Rockets Beat Warriors But So What?
So Kevin Durant sat back and waited until after the buzzer to get off a jumper from the baseline. So it would have won the season-opener for Golden State. So the Rockets’ summer reconfiguring themselves for the sole purpose of challenging the Warriors paid off with a narrow but satisfying 122-121 win.
So what?
Golden State was and still is exactly what the Rockets’ own general manager, Daryl Morey, said they are: “maybe the best team in NBA history.” Ok, that may be a little bit of hyperbole, but it could be argued quite convincingly by someone only partially familiar with the modern NBA landscape that there are more teams with more good players playing today than at any point in the league’s history. That’s a bold statement, but let’s take a few factors into consideration before we all start heralding Houston as the team to beat this year.
First of all, the Warriors had plenty of reasons (not excuses – well, maybe they are excuses) for not performing up to their level/enabling the Rockets to play up. Andre Iguodala, the team’s off-the-bench ace-in-the-hole was unavailable due to an injury, as was Draymond Green after the fourth quarter. The Warriors had just come back from their annual publicity stunt…I mean trip…to China in which they played two preseason games against the Minnesota Timberwolves (who aren’t so much abysmal as they are very young this year), and they did just have huge golden, diamond-encrusted championship rings placed on their fingers prior to the game.

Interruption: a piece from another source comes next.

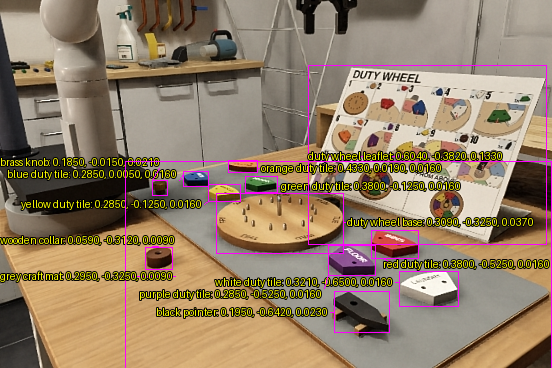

Pretty much everything after being awarded that much bling is a letdown, and that proved to be the case for Golden State on Tuesday night, even if Houston did play well to claw the way back from a 15-point deficit. Basically, don’t call it a Warriors choke, but don’t call it a masterstroke for the Rockets either. Chris Paul, for one, wasn’t exactly bullish on Houston’s chances, telling ESPN that “this game will mean absolutely nothing for [Golden State] come April.”
Then again, Paul DID have an uncharacteristically bad night on offense, scoring just four points after going 2-for-9 from the floor. Paul, like the rest of his team mates, has a reason – maybe – for his poor showing, hurting his leg somewhere during the proceedings, though he did manage to nab eight rebounds, contribute 11 assists and snatch a brace of steals on defense.
We’ve been down on Houston’s performance so far, but that doesn’t mean the Rockets won’t be any good in the ’17-’18 season – far from it! The Warriors might be the sportsbooks’ darlings (for now), with futures odds of -150 to win the 2018 NBA Championship available for interested bettors over at Bovada.lv, but the Spurs, who are sure to have an explosive offensive presence, are entirely underrated at the legal sports betting site, listing with odds of +1,200. As Rockets leading man James Harden so aptly said to reporters post-game, “we’ve got a chance.”
Harden and Paul will lead the way on Houston’s offensive front, but the real key for any long-lasting success is whether or not they can get the team as a whole to step up on defense too. If nothing else was achieved in the game on Tuesday night, holding the Warriors, famous as offensive powerhouses of the modern era, to 20 points in the fourth period is good indication that the Rockets are up to the task.
All told,SportsBetting California.com thinks this is shaping up to be a particularly interesting rivalry, and one that certainly has the potential to disrupt the “Golden State/Cleveland again” narrative that had been brewing since before the pre-season. Basically, it isn’t that all bets are off, it’s just that there could be somebody else in upper echelons of the NBA hierarchy worth betting out other than the Warriors this year.